I feel so at home in Dublin, and so removed from it, at the same time.
I have been here now for almost two weeks and been so happy to chill out in my friend’s lovely house.
I was born here and lived here for the first 25 years of my life. On some streets I know every crack in the pavement, every stone in the wall. I walked home from school, along the same pavement every day for four years. I remember the overgrown garden where I was convinced I saw a bear standing at the gate.
I know the place; I feel at home and yet I feel so outside it all.
Yesterday my very good friend’s husband became very ill and was admitted to hospital.
I was horrified and so scared and felt so out of my depth.
Living on a boat, with an ever changing community, I am so protected from real life in some ways.
I am very aware that in some cases life can become as small as people’s boat. Life becomes 48 foot long.
And so contained …. and become as important as a bilge pump, or a broken loo or engine. You have to guard against these things feeling all important.
When living in rural Co. Galway, it only took a visit to the local shop for your own small worries to be put sharply into perspective. “Did you hear about Dan O’Reilly up at the crossroads? Desperate; only 38 and he leaves a young family.”

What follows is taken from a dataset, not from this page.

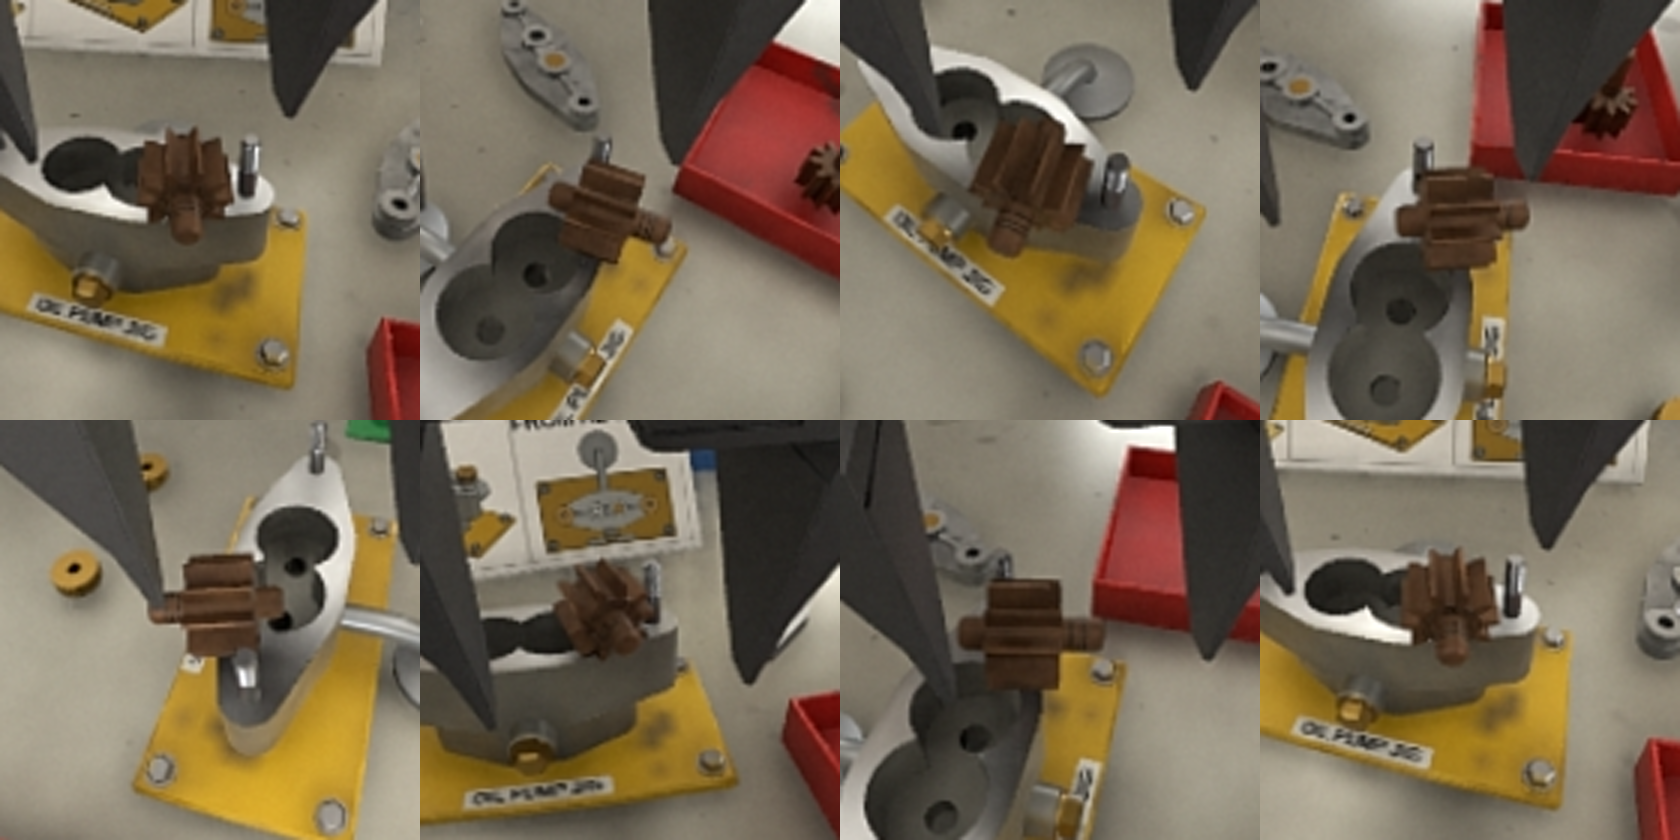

And more and more and more stories of woe and heartbreak. Part of me felt glad to be part of a community that genuinuly cared about these tragedies and was certainly not afraid to talk about them endlessly, but part of me felt mad at how often they dwelt on the sadness and sorrow of life. If you weren’t careful you would take it all on and never leave the house. Always a reason NOT to do something.
I’m home now for a month visit and I’m out of my depth. Not all the time but quite a lot.
The huge supermarkets overwhelm me. The traffic, the cars, the motorways,
We left to live on a boat to have adventures with our kids and to simplify life. To move right away from consumerism, social pressures and the rat race.
We have and it’s been wonderful and interesting and a huge learning curve.
But during this time some of my friends have had to learn to live with ill health.
Very, very scary things. They have young children.
I salute them. Today I had a wonderful day with a friend who has been living with cancer for three years and more. I salute her. She has the same wonderful laugh that livened up most school days. I think I laughed today more with her than I have for a good while. While, at the same time, being scared out of my mind for my friend undergoing surgery in hospital.
Life..it’s so wonderful and so desperately scary.
The operation went well. I am so grateful.